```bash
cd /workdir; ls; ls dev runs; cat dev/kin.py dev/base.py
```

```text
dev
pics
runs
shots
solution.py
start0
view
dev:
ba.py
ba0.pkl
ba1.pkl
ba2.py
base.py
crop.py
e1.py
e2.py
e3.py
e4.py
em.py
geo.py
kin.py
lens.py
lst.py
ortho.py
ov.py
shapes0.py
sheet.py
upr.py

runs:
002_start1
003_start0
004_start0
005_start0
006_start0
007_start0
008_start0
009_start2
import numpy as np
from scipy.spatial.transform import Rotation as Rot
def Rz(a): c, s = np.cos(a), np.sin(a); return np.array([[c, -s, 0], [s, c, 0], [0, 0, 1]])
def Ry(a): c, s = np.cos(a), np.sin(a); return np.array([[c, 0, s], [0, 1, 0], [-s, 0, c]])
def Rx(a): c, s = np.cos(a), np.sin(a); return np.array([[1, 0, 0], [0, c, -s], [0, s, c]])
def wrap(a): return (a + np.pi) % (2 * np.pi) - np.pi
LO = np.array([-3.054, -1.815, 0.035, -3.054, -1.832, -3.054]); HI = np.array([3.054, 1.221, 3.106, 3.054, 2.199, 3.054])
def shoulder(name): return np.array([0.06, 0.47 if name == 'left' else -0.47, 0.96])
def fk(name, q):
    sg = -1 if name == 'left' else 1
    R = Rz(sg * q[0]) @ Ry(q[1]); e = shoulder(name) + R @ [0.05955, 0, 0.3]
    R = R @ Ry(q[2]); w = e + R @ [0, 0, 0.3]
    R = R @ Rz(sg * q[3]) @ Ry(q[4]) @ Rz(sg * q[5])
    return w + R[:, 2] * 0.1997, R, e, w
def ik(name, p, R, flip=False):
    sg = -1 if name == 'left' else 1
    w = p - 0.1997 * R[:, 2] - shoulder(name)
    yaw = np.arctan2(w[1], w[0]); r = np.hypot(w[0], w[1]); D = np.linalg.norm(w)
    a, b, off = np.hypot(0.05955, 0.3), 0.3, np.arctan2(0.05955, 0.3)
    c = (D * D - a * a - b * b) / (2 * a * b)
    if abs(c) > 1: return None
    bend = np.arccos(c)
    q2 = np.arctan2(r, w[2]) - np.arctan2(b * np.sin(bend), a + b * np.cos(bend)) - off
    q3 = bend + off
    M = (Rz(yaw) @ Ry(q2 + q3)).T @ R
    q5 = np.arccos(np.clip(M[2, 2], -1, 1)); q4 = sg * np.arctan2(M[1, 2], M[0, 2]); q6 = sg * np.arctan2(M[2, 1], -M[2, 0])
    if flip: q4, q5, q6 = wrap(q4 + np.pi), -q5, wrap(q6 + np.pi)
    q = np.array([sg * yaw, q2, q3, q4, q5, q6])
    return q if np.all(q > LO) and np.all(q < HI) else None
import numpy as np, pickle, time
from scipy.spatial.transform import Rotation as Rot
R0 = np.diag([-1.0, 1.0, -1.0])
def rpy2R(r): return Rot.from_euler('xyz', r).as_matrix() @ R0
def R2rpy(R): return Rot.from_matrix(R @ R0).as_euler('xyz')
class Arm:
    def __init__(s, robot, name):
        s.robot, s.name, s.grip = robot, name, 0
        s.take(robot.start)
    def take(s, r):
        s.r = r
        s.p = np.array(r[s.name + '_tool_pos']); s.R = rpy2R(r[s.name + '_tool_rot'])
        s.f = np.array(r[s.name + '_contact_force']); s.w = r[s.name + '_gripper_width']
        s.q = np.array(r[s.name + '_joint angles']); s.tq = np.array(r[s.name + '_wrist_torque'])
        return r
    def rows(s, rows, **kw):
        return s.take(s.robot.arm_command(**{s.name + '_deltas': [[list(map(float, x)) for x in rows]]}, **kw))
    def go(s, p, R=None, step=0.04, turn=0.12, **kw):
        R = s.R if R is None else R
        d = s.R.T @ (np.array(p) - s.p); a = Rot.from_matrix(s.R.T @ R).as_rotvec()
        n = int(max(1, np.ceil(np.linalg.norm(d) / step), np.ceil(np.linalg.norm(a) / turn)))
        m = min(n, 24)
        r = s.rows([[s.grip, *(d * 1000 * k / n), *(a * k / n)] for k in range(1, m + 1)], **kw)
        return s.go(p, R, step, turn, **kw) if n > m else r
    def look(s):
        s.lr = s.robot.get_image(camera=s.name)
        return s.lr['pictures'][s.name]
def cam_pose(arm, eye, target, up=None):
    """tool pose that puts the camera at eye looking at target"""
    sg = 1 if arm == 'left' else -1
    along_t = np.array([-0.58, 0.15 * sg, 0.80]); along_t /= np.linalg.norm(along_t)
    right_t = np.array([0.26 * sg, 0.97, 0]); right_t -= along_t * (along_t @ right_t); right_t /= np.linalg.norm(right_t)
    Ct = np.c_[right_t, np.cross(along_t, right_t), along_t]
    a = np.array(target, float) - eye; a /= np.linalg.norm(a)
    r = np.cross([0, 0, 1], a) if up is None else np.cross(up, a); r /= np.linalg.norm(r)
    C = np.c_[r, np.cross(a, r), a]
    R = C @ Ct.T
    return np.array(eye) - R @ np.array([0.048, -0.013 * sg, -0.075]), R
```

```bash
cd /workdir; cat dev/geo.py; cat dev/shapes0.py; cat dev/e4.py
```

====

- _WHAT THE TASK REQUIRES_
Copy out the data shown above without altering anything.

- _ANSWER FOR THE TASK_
```bash
cd /workdir; ls; ls dev runs; cat dev/kin.py dev/base.py
```

```text
dev
pics
runs
shots
solution.py
start0
view
dev:
ba.py
ba0.pkl
ba1.pkl
ba2.py
base.py
crop.py
e1.py
e2.py
e3.py
e4.py
em.py
geo.py
kin.py
lens.py
lst.py
ortho.py
ov.py
shapes0.py
sheet.py
upr.py

runs:
002_start1
003_start0
004_start0
005_start0
006_start0
007_start0
008_start0
009_start2
import numpy as np
from scipy.spatial.transform import Rotation as Rot
def Rz(a): c, s = np.cos(a), np.sin(a); return np.array([[c, -s, 0], [s, c, 0], [0, 0, 1]])
def Ry(a): c, s = np.cos(a), np.sin(a); return np.array([[c, 0, s], [0, 1, 0], [-s, 0, c]])
def Rx(a): c, s = np.cos(a), np.sin(a); return np.array([[1, 0, 0], [0, c, -s], [0, s, c]])
def wrap(a): return (a + np.pi) % (2 * np.pi) - np.pi
LO = np.array([-3.054, -1.815, 0.035, -3.054, -1.832, -3.054]); HI = np.array([3.054, 1.221, 3.106, 3.054, 2.199, 3.054])
def shoulder(name): return np.array([0.06, 0.47 if name == 'left' else -0.47, 0.96])
def fk(name, q):
    sg = -1 if name == 'left' else 1
    R = Rz(sg * q[0]) @ Ry(q[1]); e = shoulder(name) + R @ [0.05955, 0, 0.3]
    R = R @ Ry(q[2]); w = e + R @ [0, 0, 0.3]
    R = R @ Rz(sg * q[3]) @ Ry(q[4]) @ Rz(sg * q[5])
    return w + R[:, 2] * 0.1997, R, e, w
def ik(name, p, R, flip=False):
    sg = -1 if name == 'left' else 1
    w = p - 0.1997 * R[:, 2] - shoulder(name)
    yaw = np.arctan2(w[1], w[0]); r = np.hypot(w[0], w[1]); D = np.linalg.norm(w)
    a, b, off = np.hypot(0.05955, 0.3), 0.3, np.arctan2(0.05955, 0.3)
    c = (D * D - a * a - b * b) / (2 * a * b)
    if abs(c) > 1: return None
    bend = np.arccos(c)
    q2 = np.arctan2(r, w[2]) - np.arctan2(b * np.sin(bend), a + b * np.cos(bend)) - off
    q3 = bend + off
    M = (Rz(yaw) @ Ry(q2 + q3)).T @ R
    q5 = np.arccos(np.clip(M[2, 2], -1, 1)); q4 = sg * np.arctan2(M[1, 2], M[0, 2]); q6 = sg * np.arctan2(M[2, 1], -M[2, 0])
    if flip: q4, q5, q6 = wrap(q4 + np.pi), -q5, wrap(q6 + np.pi)
    q = np.array([sg * yaw, q2, q3, q4, q5, q6])
    return q if np.all(q > LO) and np.all(q < HI) else None
import numpy as np, pickle, time
from scipy.spatial.transform import Rotation as Rot
R0 = np.diag([-1.0, 1.0, -1.0])
def rpy2R(r): return Rot.from_euler('xyz', r).as_matrix() @ R0
def R2rpy(R): return Rot.from_matrix(R @ R0).as_euler('xyz')
class Arm:
    def __init__(s, robot, name):
        s.robot, s.name, s.grip = robot, name, 0
        s.take(robot.start)
    def take(s, r):
        s.r = r
        s.p = np.array(r[s.name + '_tool_pos']); s.R = rpy2R(r[s.name + '_tool_rot'])
        s.f = np.array(r[s.name + '_contact_force']); s.w = r[s.name + '_gripper_width']
        s.q = np.array(r[s.name + '_joint angles']); s.tq = np.array(r[s.name + '_wrist_torque'])
        return r
    def rows(s, rows, **kw):
        return s.take(s.robot.arm_command(**{s.name + '_deltas': [[list(map(float, x)) for x in rows]]}, **kw))
    def go(s, p, R=None, step=0.04, turn=0.12, **kw):
        R = s.R if R is None else R
        d = s.R.T @ (np.array(p) - s.p); a = Rot.from_matrix(s.R.T @ R).as_rotvec()
        n = int(max(1, np.ceil(np.linalg.norm(d) / step), np.ceil(np.linalg.norm(a) / turn)))
        m = min(n, 24)
        r = s.rows([[s.grip, *(d * 1000 * k / n), *(a * k / n)] for k in range(1, m + 1)], **kw)
        return s.go(p, R, step, turn, **kw) if n > m else r
    def look(s):
        s.lr = s.robot.get_image(camera=s.name)
        return s.lr['pictures'][s.name]
def cam_pose(arm, eye, target, up=None):
    """tool pose that puts the camera at eye looking at target"""
    sg = 1 if arm == 'left' else -1
    along_t = np.array([-0.58, 0.15 * sg, 0.80]); along_t /= np.linalg.norm(along_t)
    right_t = np.array([0.26 * sg, 0.97, 0]); right_t -= along_t * (along_t @ right_t); right_t /= np.linalg.norm(right_t)
    Ct = np.c_[right_t, np.cross(along_t, right_t), along_t]
    a = np.array(target, float) - eye; a /= np.linalg.norm(a)
    r = np.cross([0, 0, 1], a) if up is None else np.cross(up, a); r /= np.linalg.norm(r)
    C = np.c_[r, np.cross(a, r), a]
    R = C @ Ct.T
    return np.array(eye) - R @ np.array([0.048, -0.013 * sg, -0.075]), R
```

```bash
cd /workdir; cat dev/geo.py; cat dev/shapes0.py; cat dev/e4.py
```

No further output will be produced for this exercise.